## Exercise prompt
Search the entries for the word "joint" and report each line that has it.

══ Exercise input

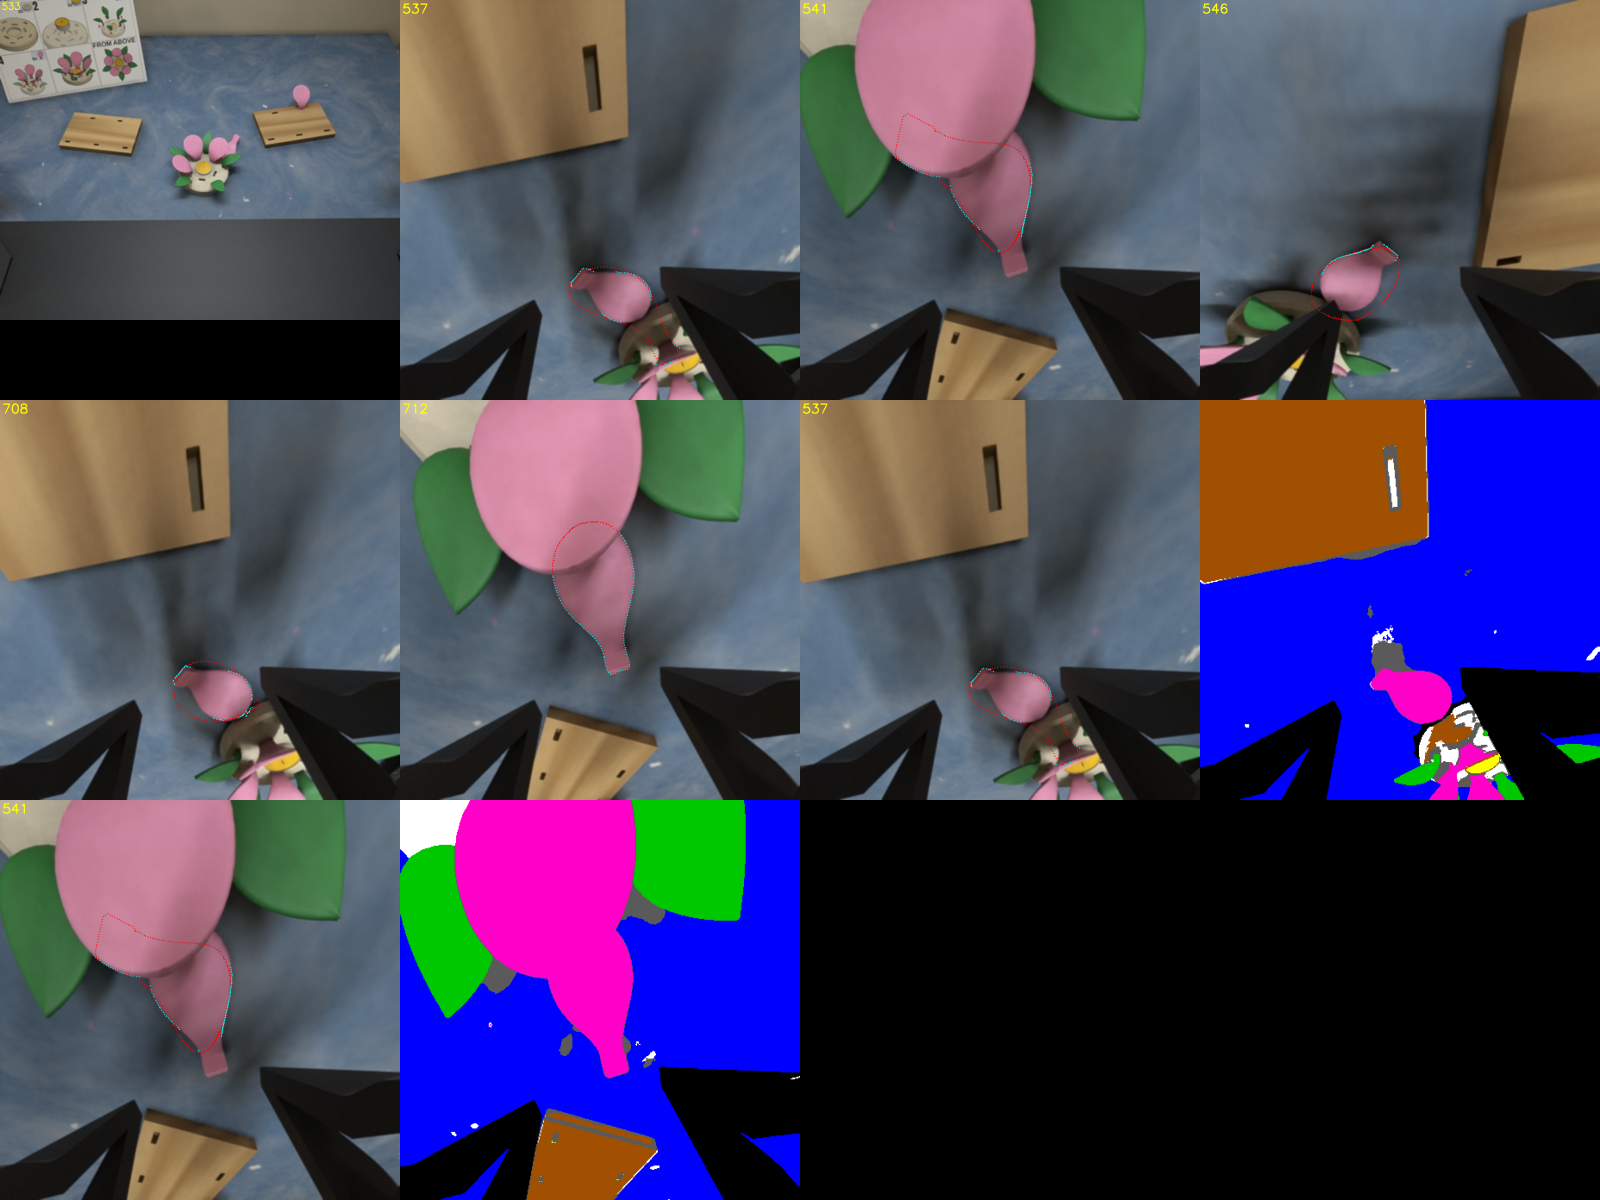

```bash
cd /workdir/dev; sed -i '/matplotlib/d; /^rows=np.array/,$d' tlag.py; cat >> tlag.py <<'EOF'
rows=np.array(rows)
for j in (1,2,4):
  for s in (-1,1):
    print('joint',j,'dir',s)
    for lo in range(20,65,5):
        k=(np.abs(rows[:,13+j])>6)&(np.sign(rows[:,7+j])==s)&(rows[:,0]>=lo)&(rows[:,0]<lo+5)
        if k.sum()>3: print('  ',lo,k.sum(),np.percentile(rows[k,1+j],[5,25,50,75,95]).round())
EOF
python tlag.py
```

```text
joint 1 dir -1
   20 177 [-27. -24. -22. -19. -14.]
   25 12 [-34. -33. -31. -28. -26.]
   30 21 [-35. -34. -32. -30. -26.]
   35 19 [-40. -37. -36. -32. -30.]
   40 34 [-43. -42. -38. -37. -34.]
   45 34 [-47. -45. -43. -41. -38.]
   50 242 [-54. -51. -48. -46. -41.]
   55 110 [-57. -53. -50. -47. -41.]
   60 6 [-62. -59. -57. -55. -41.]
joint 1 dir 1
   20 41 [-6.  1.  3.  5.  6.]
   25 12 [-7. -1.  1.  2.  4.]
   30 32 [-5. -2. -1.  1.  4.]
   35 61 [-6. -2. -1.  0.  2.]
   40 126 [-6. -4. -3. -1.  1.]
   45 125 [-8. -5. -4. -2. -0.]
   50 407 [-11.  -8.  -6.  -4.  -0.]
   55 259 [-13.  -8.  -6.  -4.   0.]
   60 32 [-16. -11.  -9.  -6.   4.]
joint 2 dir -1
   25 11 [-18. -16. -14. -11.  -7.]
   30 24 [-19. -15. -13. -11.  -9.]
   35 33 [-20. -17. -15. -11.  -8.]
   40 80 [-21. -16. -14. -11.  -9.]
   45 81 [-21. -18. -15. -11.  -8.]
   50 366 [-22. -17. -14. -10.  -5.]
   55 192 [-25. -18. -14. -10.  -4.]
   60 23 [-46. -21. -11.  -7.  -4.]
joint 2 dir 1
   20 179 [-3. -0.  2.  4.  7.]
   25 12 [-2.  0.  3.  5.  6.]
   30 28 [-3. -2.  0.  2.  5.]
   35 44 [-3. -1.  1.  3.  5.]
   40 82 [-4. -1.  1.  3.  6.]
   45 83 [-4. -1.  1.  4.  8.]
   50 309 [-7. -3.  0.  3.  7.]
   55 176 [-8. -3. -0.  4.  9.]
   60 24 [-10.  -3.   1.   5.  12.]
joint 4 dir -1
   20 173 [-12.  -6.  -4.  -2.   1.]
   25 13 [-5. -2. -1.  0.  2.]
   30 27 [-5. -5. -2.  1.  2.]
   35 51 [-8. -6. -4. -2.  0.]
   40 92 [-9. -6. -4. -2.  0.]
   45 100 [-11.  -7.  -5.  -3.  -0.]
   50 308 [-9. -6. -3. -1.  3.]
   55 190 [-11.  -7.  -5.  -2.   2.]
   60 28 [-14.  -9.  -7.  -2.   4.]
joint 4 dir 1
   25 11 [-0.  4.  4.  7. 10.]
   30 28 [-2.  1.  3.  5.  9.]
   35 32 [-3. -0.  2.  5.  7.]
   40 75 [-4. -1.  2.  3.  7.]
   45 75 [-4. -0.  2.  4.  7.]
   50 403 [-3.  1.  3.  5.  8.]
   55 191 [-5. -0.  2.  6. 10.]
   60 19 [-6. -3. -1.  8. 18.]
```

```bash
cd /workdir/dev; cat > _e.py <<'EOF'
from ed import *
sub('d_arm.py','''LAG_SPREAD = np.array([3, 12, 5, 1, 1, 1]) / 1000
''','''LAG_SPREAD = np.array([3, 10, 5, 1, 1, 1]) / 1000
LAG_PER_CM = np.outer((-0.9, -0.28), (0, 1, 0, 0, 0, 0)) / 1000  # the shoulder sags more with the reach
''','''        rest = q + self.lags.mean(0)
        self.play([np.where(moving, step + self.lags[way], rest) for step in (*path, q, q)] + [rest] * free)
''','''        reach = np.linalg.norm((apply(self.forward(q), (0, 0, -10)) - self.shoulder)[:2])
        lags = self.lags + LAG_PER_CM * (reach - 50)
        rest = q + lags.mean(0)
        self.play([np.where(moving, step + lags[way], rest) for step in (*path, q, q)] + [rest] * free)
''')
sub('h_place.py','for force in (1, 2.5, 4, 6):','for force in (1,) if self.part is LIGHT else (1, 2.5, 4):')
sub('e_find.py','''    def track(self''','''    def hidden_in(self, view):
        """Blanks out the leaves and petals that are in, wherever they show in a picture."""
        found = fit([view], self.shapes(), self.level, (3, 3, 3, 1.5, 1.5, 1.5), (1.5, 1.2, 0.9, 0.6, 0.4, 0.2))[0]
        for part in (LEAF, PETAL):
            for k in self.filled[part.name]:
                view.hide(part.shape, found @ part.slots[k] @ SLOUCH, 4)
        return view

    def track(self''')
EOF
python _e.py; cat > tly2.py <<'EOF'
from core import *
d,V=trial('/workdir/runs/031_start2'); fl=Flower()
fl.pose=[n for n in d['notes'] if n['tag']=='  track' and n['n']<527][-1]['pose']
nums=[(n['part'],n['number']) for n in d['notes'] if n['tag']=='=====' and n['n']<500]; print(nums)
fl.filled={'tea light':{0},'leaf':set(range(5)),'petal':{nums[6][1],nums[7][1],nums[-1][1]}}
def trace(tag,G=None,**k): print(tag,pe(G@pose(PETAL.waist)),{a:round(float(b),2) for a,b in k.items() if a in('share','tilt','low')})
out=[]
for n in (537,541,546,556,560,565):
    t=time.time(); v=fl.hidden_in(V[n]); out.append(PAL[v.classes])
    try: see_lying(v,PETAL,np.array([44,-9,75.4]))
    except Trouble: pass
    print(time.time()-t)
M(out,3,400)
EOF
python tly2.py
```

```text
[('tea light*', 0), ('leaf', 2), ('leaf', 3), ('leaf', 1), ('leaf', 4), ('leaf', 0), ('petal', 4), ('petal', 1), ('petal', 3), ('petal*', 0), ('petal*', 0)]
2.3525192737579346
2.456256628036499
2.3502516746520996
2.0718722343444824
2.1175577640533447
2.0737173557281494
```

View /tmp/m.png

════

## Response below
    print('joint',j,'dir',s)
joint 1 dir -1
joint 1 dir 1
joint 2 dir -1
joint 2 dir 1
joint 4 dir -1
joint 4 dir 1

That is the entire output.